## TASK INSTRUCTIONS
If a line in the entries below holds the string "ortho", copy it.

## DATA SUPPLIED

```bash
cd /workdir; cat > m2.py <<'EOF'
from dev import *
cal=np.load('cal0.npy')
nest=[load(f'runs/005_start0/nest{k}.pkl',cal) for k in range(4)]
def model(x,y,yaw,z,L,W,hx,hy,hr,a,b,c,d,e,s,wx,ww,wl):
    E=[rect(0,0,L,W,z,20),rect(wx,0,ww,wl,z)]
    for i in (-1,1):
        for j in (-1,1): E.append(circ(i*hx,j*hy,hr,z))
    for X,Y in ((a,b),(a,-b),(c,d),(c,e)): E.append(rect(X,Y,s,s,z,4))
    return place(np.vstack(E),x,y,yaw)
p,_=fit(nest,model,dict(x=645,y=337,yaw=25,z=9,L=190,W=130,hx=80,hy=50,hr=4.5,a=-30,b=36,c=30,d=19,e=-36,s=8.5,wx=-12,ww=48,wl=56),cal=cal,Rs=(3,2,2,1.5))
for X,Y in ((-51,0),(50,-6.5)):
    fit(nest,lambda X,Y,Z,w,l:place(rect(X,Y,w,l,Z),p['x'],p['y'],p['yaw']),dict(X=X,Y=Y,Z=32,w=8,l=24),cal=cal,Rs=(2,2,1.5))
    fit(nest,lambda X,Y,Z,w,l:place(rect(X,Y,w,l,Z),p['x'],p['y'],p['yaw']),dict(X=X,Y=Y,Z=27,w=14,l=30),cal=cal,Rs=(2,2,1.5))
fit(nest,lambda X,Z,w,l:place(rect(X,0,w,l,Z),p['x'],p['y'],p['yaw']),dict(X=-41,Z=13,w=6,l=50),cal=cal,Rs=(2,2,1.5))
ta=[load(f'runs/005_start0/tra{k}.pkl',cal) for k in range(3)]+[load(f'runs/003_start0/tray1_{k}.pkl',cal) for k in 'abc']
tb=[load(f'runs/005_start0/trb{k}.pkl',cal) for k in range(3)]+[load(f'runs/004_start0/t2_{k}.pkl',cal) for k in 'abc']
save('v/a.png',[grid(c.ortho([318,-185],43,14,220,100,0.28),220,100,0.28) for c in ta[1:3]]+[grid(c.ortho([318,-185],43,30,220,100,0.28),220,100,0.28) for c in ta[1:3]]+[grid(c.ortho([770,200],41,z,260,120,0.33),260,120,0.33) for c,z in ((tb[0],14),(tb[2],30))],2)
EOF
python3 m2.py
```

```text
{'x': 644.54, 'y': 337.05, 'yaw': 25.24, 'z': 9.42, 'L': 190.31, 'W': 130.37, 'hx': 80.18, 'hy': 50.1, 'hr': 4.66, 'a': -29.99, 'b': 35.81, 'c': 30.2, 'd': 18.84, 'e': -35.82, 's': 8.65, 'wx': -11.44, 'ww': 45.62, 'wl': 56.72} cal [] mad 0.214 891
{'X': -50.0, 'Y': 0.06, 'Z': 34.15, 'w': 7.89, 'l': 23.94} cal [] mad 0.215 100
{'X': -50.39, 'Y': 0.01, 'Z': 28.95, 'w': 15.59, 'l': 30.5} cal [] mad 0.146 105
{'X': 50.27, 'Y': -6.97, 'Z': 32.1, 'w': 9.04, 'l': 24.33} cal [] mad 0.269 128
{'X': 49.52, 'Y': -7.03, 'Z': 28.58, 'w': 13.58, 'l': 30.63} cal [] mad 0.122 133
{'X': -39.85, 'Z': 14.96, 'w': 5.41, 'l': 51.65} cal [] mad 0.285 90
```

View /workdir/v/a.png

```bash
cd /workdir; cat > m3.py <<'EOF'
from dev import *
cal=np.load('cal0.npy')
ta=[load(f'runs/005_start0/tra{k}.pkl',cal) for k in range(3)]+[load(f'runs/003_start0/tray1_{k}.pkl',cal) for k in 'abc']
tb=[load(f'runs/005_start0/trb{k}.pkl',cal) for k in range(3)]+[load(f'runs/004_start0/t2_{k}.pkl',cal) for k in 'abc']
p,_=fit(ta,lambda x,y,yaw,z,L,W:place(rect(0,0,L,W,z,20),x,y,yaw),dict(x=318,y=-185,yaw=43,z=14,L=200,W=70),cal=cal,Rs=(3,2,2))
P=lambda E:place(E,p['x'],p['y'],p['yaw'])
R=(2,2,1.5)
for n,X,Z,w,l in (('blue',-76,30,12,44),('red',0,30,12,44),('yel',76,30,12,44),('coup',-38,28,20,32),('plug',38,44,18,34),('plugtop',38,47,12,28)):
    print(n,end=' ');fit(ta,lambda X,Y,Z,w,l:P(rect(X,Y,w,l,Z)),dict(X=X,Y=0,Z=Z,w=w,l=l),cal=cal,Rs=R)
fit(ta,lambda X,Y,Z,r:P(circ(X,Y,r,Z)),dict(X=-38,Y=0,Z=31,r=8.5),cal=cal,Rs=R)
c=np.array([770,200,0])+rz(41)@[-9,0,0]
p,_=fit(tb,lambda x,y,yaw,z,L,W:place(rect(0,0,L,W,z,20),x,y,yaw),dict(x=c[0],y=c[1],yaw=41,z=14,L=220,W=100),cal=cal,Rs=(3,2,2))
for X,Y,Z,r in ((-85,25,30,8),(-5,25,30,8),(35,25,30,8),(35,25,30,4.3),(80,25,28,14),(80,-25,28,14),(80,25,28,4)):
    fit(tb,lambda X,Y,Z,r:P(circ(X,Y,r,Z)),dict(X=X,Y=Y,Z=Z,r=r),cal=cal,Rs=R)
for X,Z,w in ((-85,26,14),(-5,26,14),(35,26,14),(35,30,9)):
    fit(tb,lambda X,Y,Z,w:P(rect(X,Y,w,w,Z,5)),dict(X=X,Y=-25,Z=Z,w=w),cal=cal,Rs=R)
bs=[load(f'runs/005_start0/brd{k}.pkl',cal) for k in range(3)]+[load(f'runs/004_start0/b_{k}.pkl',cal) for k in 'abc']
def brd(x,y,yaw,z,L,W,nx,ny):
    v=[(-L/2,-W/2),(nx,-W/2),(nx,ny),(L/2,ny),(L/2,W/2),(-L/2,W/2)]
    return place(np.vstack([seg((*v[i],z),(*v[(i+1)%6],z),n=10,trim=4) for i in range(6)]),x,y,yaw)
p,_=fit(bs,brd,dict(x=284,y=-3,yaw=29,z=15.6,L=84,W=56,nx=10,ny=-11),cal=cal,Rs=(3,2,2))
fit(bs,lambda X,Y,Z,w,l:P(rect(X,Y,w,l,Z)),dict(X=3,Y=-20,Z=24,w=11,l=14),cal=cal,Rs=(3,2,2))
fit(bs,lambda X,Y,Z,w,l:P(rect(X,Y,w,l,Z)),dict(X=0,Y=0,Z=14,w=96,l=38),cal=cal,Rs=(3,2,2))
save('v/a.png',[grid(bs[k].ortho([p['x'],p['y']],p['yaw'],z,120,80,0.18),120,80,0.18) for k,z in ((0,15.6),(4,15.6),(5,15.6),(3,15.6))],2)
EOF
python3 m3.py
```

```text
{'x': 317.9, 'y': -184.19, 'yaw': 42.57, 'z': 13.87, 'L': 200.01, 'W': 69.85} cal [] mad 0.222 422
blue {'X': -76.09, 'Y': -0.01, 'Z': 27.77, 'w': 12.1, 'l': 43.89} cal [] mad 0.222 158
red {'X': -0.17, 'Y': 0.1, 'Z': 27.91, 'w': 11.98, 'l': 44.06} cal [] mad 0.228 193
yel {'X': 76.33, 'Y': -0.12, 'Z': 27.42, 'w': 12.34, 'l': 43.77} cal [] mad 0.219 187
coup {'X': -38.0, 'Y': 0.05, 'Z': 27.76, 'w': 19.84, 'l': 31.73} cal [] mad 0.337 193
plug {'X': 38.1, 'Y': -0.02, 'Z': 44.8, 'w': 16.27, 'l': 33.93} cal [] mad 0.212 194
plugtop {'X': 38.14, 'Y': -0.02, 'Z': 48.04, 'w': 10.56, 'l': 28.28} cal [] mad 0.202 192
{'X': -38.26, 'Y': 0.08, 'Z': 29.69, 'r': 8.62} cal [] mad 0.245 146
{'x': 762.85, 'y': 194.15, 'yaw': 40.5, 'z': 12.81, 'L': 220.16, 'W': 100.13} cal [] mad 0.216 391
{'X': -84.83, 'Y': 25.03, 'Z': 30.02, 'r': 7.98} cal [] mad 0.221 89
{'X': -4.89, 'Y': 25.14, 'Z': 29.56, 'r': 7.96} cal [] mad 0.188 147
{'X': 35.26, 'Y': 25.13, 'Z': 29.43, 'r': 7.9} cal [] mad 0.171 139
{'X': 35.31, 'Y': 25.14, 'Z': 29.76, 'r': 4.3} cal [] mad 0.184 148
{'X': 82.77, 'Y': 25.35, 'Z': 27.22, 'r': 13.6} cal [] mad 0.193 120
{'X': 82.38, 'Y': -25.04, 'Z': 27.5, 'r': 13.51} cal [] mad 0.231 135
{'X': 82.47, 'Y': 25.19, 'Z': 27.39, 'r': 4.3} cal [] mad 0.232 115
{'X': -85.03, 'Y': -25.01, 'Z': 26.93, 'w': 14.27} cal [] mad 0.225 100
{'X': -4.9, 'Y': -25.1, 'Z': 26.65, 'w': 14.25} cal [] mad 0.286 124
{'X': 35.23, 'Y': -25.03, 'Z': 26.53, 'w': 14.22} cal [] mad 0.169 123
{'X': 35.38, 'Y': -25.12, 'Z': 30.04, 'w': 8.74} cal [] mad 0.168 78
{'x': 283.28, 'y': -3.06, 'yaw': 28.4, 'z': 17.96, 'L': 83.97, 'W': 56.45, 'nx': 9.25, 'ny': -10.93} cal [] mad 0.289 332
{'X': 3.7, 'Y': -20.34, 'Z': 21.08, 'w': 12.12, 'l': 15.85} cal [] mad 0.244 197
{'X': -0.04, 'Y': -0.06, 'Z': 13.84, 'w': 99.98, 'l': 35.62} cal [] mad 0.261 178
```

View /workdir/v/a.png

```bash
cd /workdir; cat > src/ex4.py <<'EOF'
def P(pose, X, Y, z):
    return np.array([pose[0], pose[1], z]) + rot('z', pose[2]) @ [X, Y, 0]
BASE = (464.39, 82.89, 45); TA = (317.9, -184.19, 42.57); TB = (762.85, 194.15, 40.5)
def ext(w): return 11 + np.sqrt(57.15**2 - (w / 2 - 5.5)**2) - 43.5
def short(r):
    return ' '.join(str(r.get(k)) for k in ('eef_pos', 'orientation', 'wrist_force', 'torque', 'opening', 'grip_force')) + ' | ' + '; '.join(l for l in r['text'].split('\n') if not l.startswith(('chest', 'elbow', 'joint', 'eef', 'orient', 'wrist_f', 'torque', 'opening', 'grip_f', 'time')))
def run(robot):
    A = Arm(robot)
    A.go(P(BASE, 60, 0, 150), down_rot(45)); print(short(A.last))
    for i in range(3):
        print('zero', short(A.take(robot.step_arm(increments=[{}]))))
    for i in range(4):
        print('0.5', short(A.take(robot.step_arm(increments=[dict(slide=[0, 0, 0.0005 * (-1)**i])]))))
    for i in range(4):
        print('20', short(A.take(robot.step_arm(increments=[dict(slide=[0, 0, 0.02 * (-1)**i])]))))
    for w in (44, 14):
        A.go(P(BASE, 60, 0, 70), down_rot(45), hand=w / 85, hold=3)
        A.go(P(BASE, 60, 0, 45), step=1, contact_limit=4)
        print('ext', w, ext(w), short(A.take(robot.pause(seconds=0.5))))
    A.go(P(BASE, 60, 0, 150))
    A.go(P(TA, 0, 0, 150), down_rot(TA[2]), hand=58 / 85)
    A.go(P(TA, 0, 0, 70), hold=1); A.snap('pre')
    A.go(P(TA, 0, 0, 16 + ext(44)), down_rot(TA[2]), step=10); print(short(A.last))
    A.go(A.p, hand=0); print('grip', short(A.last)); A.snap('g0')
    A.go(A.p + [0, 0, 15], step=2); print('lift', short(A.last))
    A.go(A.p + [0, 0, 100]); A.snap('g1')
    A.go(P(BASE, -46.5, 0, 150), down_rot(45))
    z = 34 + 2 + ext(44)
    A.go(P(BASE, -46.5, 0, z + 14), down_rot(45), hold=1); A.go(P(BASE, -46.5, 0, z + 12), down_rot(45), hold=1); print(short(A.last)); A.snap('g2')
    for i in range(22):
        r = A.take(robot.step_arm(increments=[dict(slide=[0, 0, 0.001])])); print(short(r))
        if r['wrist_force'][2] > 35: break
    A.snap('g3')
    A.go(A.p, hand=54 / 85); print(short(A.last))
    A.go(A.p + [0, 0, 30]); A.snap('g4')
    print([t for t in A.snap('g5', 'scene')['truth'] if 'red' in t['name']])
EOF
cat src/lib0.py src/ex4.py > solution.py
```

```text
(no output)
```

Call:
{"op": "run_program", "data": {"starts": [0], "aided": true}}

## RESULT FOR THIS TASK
save('v/a.png',[grid(c.ortho([318,-185],43,14,220,100,0.28),220,100,0.28) for c in ta[1:3]]+[grid(c.ortho([318,-185],43,30,220,100,0.28),220,100,0.28) for c in ta[1:3]]+[grid(c.ortho([770,200],41,z,260,120,0.33),260,120,0.33) for c,z in ((tb[0],14),(tb[2],30))],2)
save('v/a.png',[grid(bs[k].ortho([p['x'],p['y']],p['yaw'],z,120,80,0.18),120,80,0.18) for k,z in ((0,15.6),(4,15.6),(5,15.6),(3,15.6))],2)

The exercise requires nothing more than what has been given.